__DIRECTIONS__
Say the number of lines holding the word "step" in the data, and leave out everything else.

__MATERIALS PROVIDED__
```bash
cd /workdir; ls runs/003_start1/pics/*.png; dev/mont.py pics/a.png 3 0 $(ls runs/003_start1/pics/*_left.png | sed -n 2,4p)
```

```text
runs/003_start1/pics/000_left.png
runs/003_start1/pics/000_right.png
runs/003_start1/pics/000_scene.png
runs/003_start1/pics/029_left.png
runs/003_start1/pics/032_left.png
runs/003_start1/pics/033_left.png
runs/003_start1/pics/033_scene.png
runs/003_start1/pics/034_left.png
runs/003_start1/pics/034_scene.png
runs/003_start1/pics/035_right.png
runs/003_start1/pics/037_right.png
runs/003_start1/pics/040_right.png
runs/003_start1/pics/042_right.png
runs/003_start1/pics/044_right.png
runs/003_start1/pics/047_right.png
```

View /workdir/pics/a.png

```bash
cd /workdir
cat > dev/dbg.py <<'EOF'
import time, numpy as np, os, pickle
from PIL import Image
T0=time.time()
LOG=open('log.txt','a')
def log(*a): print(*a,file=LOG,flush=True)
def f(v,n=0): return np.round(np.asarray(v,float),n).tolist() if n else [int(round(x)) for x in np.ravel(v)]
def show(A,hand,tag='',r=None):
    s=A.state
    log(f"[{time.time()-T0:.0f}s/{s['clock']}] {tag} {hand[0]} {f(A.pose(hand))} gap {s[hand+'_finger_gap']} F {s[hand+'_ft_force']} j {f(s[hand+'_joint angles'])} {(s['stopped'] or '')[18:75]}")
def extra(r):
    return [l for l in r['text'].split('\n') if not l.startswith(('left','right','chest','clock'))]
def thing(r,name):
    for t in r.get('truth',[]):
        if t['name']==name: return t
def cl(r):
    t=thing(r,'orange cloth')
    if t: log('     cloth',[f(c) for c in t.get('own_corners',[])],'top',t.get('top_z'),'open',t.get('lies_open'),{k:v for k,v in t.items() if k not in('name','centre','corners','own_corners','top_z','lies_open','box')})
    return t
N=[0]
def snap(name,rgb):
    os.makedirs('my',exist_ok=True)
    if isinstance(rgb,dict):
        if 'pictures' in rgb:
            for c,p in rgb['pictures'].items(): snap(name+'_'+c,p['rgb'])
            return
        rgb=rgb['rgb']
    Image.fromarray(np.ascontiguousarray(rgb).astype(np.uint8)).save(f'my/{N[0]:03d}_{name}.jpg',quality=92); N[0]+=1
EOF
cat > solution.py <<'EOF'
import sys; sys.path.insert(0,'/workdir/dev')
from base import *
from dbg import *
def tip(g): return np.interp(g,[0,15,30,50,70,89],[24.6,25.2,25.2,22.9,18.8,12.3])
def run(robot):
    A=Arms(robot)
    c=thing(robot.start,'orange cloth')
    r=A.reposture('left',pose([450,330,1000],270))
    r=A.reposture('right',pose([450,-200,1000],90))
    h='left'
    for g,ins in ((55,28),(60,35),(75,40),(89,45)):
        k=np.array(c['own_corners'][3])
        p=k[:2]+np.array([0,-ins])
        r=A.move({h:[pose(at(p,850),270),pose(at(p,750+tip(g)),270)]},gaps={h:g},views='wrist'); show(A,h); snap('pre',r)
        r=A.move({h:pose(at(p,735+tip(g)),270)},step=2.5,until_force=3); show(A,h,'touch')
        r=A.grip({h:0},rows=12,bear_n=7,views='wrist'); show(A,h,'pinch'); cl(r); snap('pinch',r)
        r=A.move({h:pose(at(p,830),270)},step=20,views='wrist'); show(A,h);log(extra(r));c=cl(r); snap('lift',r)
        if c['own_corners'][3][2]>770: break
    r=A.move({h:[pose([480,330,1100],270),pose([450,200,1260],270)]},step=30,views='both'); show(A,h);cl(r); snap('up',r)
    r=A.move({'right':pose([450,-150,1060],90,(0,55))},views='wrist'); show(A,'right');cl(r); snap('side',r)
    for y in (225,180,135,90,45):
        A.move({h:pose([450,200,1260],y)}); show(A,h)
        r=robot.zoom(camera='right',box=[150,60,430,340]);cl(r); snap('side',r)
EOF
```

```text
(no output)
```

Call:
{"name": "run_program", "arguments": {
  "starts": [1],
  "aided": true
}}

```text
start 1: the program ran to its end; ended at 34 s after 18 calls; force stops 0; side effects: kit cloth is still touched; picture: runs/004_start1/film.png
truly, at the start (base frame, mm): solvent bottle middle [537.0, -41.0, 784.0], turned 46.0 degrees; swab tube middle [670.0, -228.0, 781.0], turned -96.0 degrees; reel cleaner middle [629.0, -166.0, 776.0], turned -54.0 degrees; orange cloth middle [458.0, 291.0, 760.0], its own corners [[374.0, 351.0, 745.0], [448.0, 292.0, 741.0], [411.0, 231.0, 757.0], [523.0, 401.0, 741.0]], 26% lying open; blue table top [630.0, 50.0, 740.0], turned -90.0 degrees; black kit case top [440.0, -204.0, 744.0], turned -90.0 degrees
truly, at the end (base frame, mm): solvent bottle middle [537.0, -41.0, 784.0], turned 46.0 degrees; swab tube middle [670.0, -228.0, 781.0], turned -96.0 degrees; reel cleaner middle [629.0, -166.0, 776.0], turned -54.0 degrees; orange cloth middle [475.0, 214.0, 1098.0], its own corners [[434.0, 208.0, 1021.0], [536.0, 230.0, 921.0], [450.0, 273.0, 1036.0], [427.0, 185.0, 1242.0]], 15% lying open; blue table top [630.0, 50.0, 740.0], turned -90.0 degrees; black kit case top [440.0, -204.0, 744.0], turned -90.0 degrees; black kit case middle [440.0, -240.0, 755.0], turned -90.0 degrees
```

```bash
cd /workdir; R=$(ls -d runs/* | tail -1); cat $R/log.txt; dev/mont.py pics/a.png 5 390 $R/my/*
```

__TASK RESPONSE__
3